Но за стол она усаживается весьма споро и принимается жадно есть. Некоторое время я просто стою и смотрю на нее, а потом подтягиваю сломанный стул поближе к ней. Она быстренько отодвигается.

– Держись от меня подальше. Может, ты и вымылся, но разит от тебя по-прежнему, как от золотаря.

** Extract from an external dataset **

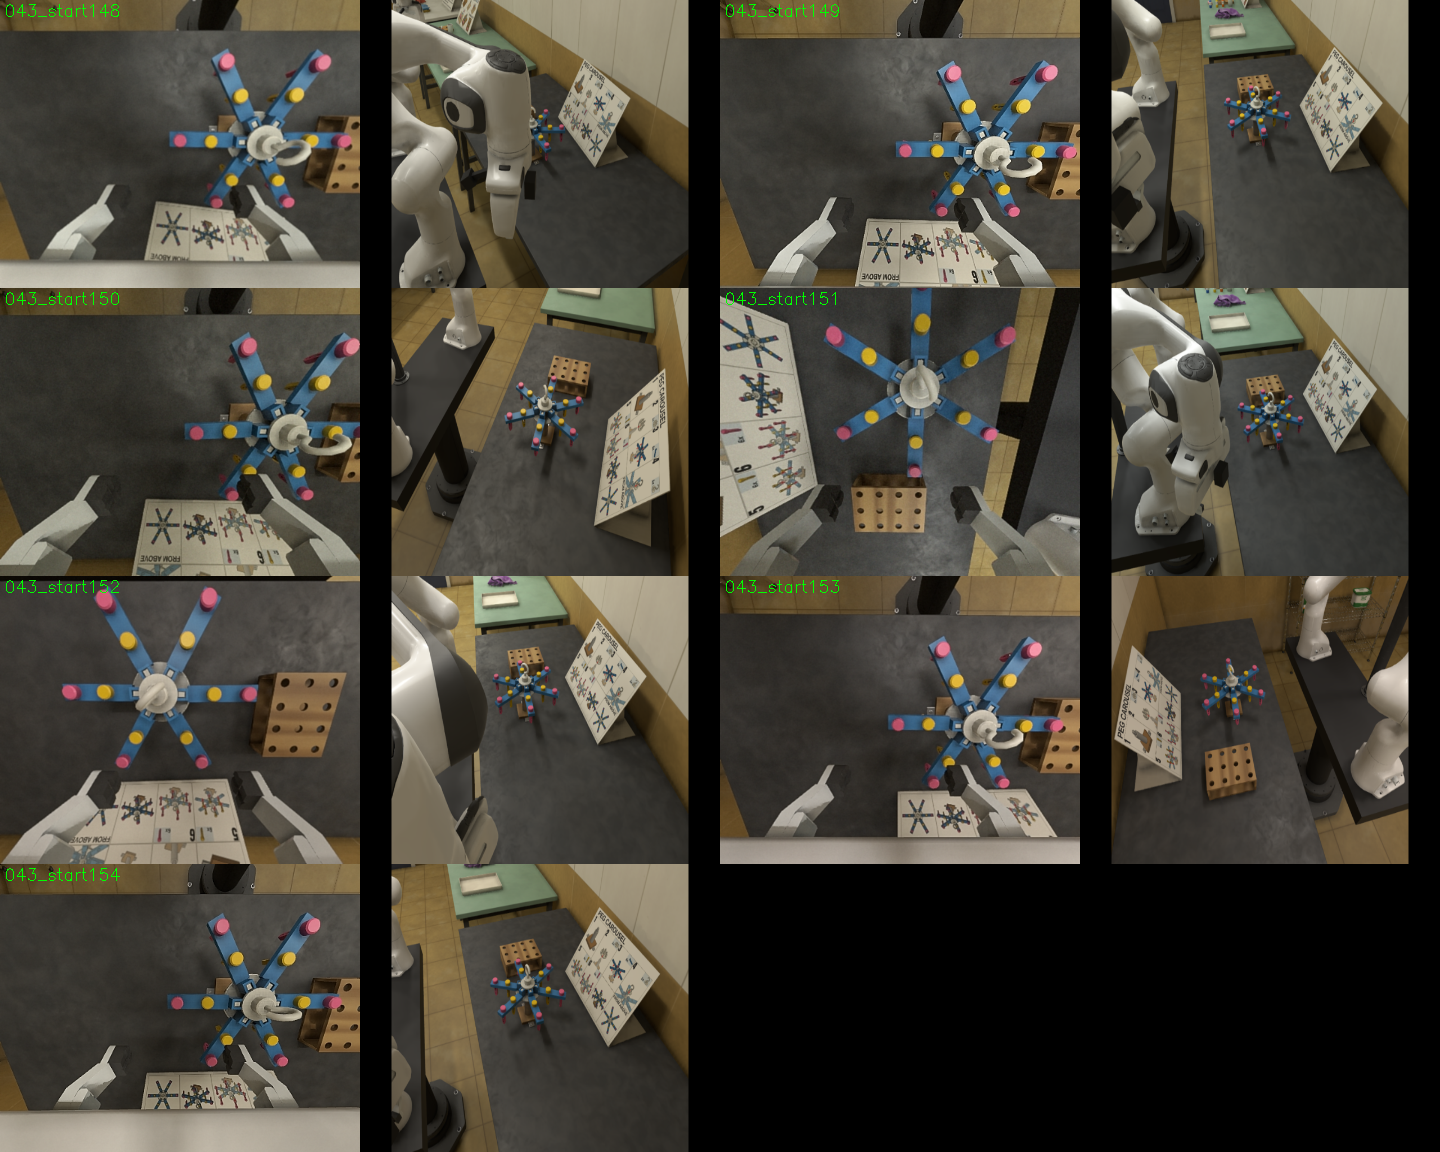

Ей трудно отыскать золотую середину в борьбе между желанием заставить меня раскошелиться и животной ненавистью ко мне. Я осторожно откидываюсь на спинку стула, не сводя с нее глаз, пока она ест. Лицо ее похоже на потрепанный кошель с обвисшей кожей, а во рту почти не осталось зубов. Она выглядит так, словно уже родилась на свет уродливой. Для проповедника с кафедры ее кошмарный вид стал бы несомненным признаком того, что она погрязла в грехах, но наверняка было время, когда даже она выглядела свежей, словно персик, и клиенты видели в ней только сладость, а не увядание. Сколько часов я провел, наблюдая за стариками с цыплячьими шейками, которые пускали слюни при виде моей госпожи, но при этом осыпали ее платоническими банальностями в том духе, что ее красота является отражением совершенства Господа Бога нашего! Слово «грех» так ни разу и не сорвалось с их губ. Один из них даже прислал ей любовные сонеты, где чередовались плотские и божественные рифмы. Мы читали их вместе и потешались над ними от души. Совращение – забавная штука, когда оно никого не обманывает.